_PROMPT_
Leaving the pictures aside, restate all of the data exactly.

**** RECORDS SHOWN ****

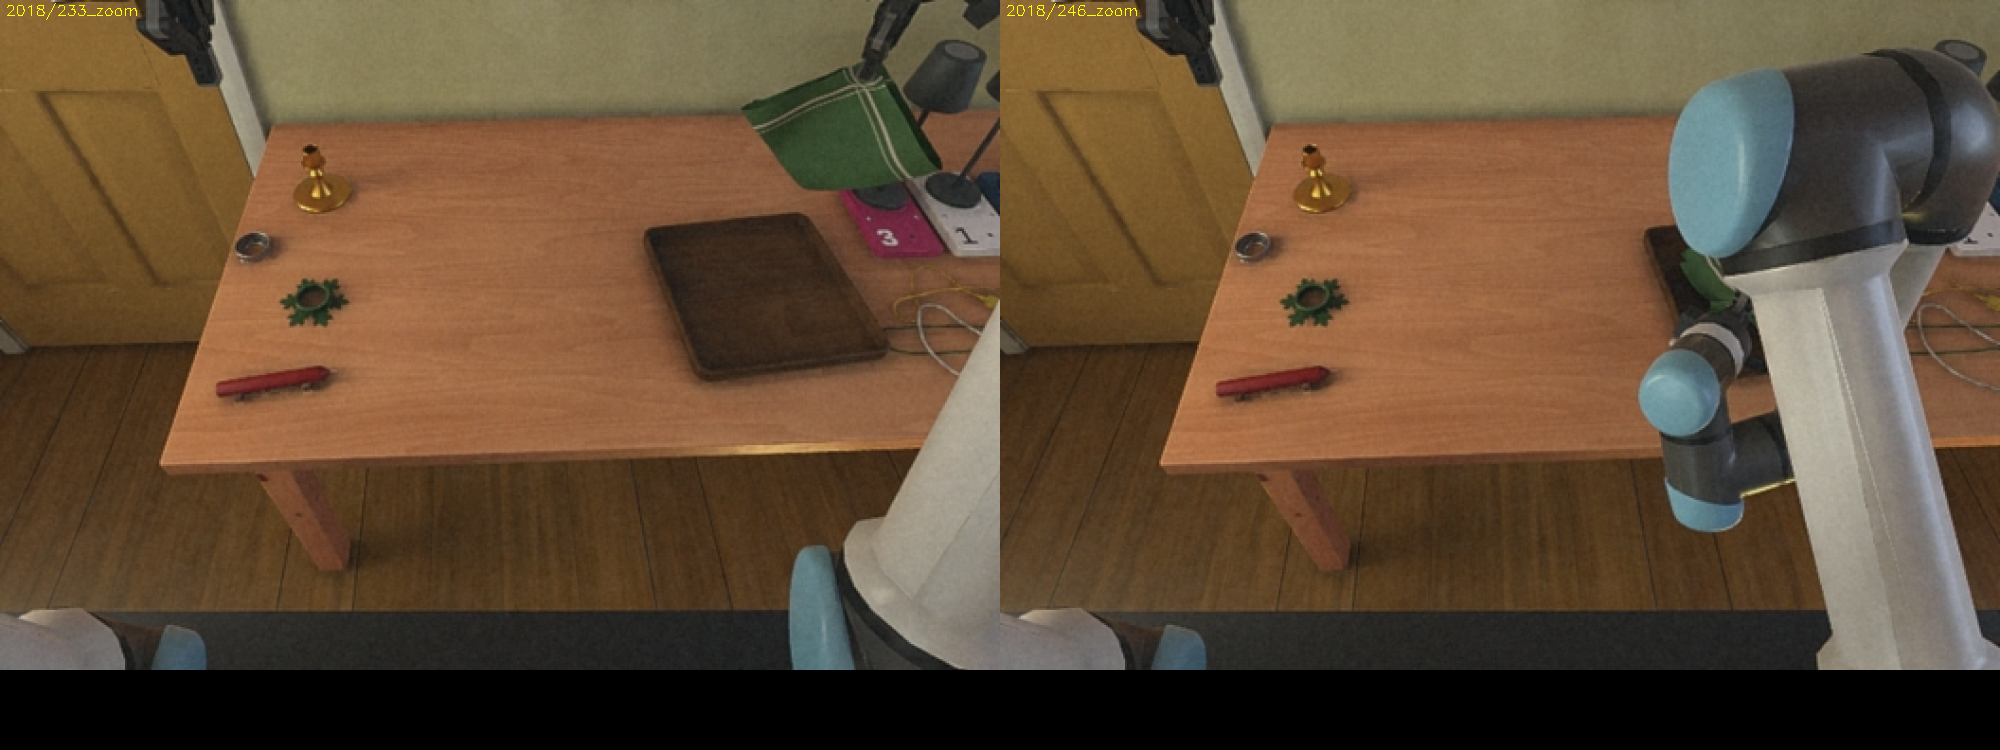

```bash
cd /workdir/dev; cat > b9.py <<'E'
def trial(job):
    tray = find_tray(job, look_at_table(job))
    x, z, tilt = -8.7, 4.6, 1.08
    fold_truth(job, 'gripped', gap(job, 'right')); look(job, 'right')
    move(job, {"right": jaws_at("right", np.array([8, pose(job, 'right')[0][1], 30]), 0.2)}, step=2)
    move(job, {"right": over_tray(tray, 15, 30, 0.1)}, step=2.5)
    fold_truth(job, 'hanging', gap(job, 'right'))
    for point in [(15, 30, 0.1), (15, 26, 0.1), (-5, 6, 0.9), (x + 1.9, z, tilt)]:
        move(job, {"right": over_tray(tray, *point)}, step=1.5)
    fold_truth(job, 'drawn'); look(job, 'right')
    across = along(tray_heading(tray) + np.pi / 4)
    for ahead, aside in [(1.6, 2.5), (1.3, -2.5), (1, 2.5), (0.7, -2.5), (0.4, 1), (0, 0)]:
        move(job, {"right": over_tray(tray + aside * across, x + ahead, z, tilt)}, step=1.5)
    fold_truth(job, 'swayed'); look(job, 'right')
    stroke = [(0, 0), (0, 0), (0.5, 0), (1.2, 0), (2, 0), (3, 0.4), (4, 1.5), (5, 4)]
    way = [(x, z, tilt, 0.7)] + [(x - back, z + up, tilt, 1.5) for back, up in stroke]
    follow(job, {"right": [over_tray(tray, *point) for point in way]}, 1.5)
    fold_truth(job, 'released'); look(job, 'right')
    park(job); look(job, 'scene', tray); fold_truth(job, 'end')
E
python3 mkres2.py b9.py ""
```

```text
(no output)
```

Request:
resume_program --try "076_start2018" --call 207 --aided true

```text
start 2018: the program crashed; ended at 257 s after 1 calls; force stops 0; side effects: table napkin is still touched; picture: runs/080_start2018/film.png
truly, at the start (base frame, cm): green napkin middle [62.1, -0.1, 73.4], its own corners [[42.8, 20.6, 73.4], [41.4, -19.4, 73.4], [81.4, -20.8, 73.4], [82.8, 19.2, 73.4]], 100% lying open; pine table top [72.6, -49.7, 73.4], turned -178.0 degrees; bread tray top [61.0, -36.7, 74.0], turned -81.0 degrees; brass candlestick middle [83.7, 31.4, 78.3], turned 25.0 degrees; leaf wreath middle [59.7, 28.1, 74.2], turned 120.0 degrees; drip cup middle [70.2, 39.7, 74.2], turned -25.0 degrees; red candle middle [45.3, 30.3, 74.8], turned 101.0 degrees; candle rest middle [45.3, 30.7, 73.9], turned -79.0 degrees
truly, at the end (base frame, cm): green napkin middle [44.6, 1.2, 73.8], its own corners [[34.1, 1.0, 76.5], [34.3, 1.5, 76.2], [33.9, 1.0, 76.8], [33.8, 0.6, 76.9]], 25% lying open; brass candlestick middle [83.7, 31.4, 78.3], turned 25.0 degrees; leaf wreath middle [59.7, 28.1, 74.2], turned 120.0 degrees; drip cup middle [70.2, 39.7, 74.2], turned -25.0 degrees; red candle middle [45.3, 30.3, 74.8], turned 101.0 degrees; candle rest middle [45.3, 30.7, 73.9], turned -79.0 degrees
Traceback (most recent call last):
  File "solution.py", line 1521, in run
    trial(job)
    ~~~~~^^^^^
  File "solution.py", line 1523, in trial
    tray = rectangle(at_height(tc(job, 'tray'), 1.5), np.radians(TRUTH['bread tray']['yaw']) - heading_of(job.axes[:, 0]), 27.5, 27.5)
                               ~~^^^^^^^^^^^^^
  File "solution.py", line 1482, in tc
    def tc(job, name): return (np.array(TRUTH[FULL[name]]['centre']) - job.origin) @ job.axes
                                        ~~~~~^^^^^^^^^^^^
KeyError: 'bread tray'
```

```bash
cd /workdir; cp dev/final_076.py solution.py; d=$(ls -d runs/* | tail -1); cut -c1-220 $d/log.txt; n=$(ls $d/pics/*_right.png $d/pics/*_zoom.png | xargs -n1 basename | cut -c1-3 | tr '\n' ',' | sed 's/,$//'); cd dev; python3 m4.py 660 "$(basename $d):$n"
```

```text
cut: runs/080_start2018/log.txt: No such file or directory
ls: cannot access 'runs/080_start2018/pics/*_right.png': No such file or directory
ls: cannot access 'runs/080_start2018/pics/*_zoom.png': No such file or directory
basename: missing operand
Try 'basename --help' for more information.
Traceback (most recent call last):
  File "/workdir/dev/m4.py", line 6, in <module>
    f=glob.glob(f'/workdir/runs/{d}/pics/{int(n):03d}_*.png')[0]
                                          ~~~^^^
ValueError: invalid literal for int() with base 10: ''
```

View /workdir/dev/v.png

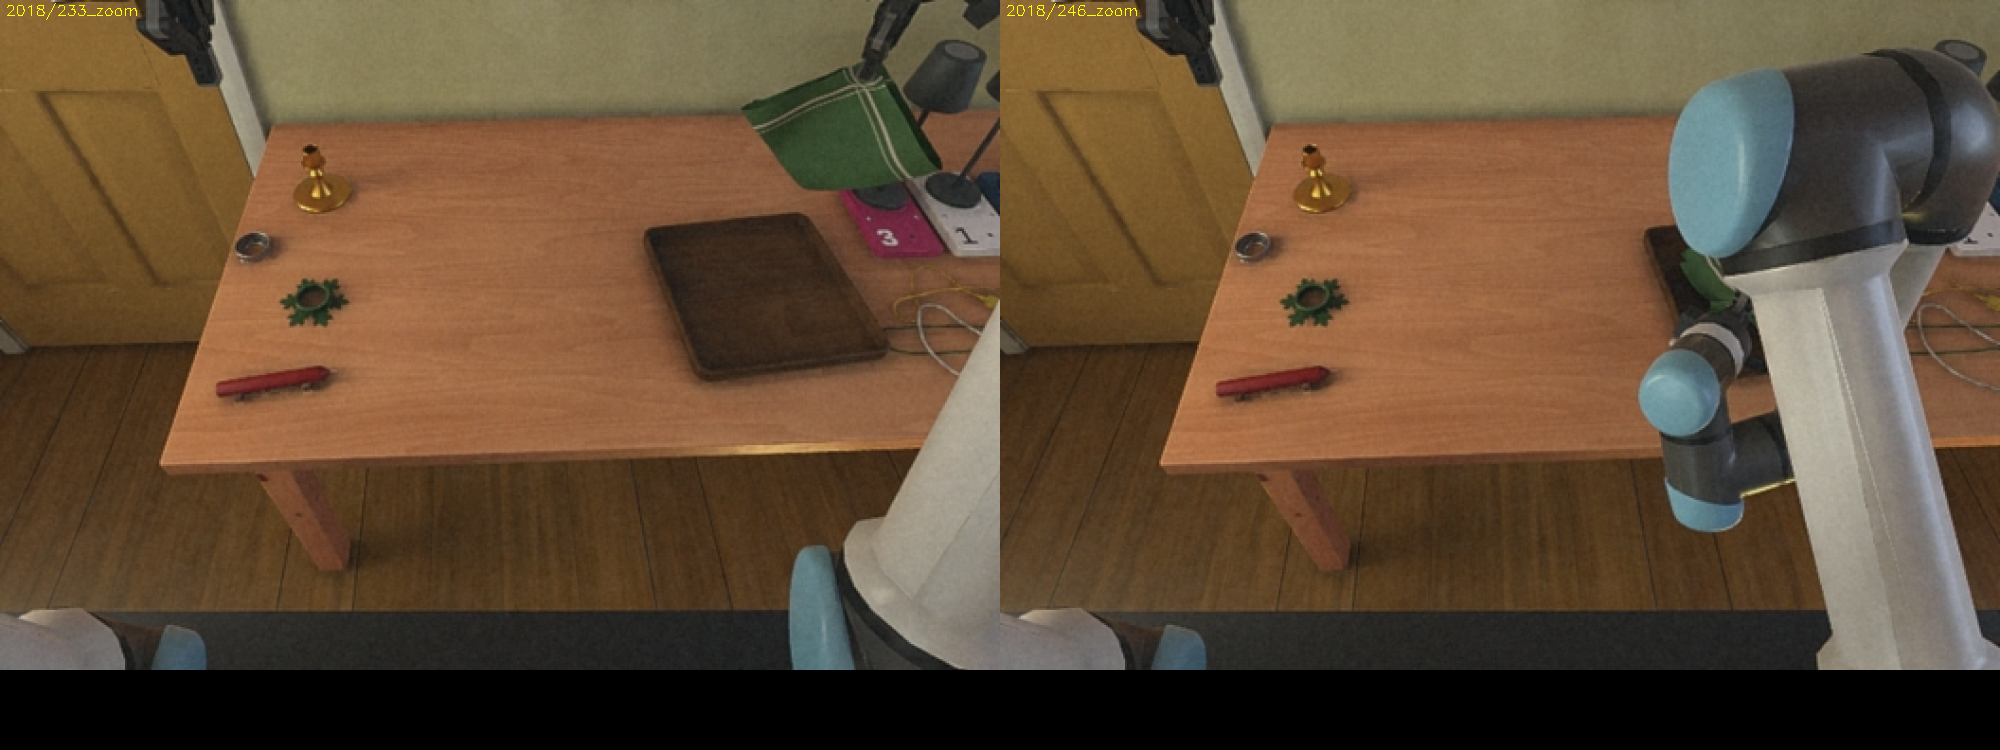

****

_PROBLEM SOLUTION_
```bash
cd /workdir/dev; cat > b9.py <<'E'
def trial(job):
    tray = find_tray(job, look_at_table(job))
    x, z, tilt = -8.7, 4.6, 1.08
    fold_truth(job, 'gripped', gap(job, 'right')); look(job, 'right')
    move(job, {"right": jaws_at("right", np.array([8, pose(job, 'right')[0][1], 30]), 0.2)}, step=2)
    move(job, {"right": over_tray(tray, 15, 30, 0.1)}, step=2.5)
    fold_truth(job, 'hanging', gap(job, 'right'))
    for point in [(15, 30, 0.1), (15, 26, 0.1), (-5, 6, 0.9), (x + 1.9, z, tilt)]:
        move(job, {"right": over_tray(tray, *point)}, step=1.5)
    fold_truth(job, 'drawn'); look(job, 'right')
    across = along(tray_heading(tray) + np.pi / 4)
    for ahead, aside in [(1.6, 2.5), (1.3, -2.5), (1, 2.5), (0.7, -2.5), (0.4, 1), (0, 0)]:
        move(job, {"right": over_tray(tray + aside * across, x + ahead, z, tilt)}, step=1.5)
    fold_truth(job, 'swayed'); look(job, 'right')
    stroke = [(0, 0), (0, 0), (0.5, 0), (1.2, 0), (2, 0), (3, 0.4), (4, 1.5), (5, 4)]
    way = [(x, z, tilt, 0.7)] + [(x - back, z + up, tilt, 1.5) for back, up in stroke]
    follow(job, {"right": [over_tray(tray, *point) for point in way]}, 1.5)
    fold_truth(job, 'released'); look(job, 'right')
    park(job); look(job, 'scene', tray); fold_truth(job, 'end')
E
python3 mkres2.py b9.py ""
```

```text
(no output)
```

Request:
resume_program --try "076_start2018" --call 207 --aided true

```text
start 2018: the program crashed; ended at 257 s after 1 calls; force stops 0; side effects: table napkin is still touched; picture: runs/080_start2018/film.png
truly, at the start (base frame, cm): green napkin middle [62.1, -0.1, 73.4], its own corners [[42.8, 20.6, 73.4], [41.4, -19.4, 73.4], [81.4, -20.8, 73.4], [82.8, 19.2, 73.4]], 100% lying open; pine table top [72.6, -49.7, 73.4], turned -178.0 degrees; bread tray top [61.0, -36.7, 74.0], turned -81.0 degrees; brass candlestick middle [83.7, 31.4, 78.3], turned 25.0 degrees; leaf wreath middle [59.7, 28.1, 74.2], turned 120.0 degrees; drip cup middle [70.2, 39.7, 74.2], turned -25.0 degrees; red candle middle [45.3, 30.3, 74.8], turned 101.0 degrees; candle rest middle [45.3, 30.7, 73.9], turned -79.0 degrees
truly, at the end (base frame, cm): green napkin middle [44.6, 1.2, 73.8], its own corners [[34.1, 1.0, 76.5], [34.3, 1.5, 76.2], [33.9, 1.0, 76.8], [33.8, 0.6, 76.9]], 25% lying open; brass candlestick middle [83.7, 31.4, 78.3], turned 25.0 degrees; leaf wreath middle [59.7, 28.1, 74.2], turned 120.0 degrees; drip cup middle [70.2, 39.7, 74.2], turned -25.0 degrees; red candle middle [45.3, 30.3, 74.8], turned 101.0 degrees; candle rest middle [45.3, 30.7, 73.9], turned -79.0 degrees
Traceback (most recent call last):
  File "solution.py", line 1521, in run
    trial(job)
    ~~~~~^^^^^
  File "solution.py", line 1523, in trial
    tray = rectangle(at_height(tc(job, 'tray'), 1.5), np.radians(TRUTH['bread tray']['yaw']) - heading_of(job.axes[:, 0]), 27.5, 27.5)
                               ~~^^^^^^^^^^^^^
  File "solution.py", line 1482, in tc
    def tc(job, name): return (np.array(TRUTH[FULL[name]]['centre']) - job.origin) @ job.axes
                                        ~~~~~^^^^^^^^^^^^
KeyError: 'bread tray'
```

```bash
cd /workdir; cp dev/final_076.py solution.py; d=$(ls -d runs/* | tail -1); cut -c1-220 $d/log.txt; n=$(ls $d/pics/*_right.png $d/pics/*_zoom.png | xargs -n1 basename | cut -c1-3 | tr '\n' ',' | sed 's/,$//'); cd dev; python3 m4.py 660 "$(basename $d):$n"
```

```text
cut: runs/080_start2018/log.txt: No such file or directory
ls: cannot access 'runs/080_start2018/pics/*_right.png': No such file or directory
ls: cannot access 'runs/080_start2018/pics/*_zoom.png': No such file or directory
basename: missing operand
Try 'basename --help' for more information.
Traceback (most recent call last):
  File "/workdir/dev/m4.py", line 6, in <module>
    f=glob.glob(f'/workdir/runs/{d}/pics/{int(n):03d}_*.png')[0]
                                          ~~~^^^
ValueError: invalid literal for int() with base 10: ''
```

View /workdir/dev/v.png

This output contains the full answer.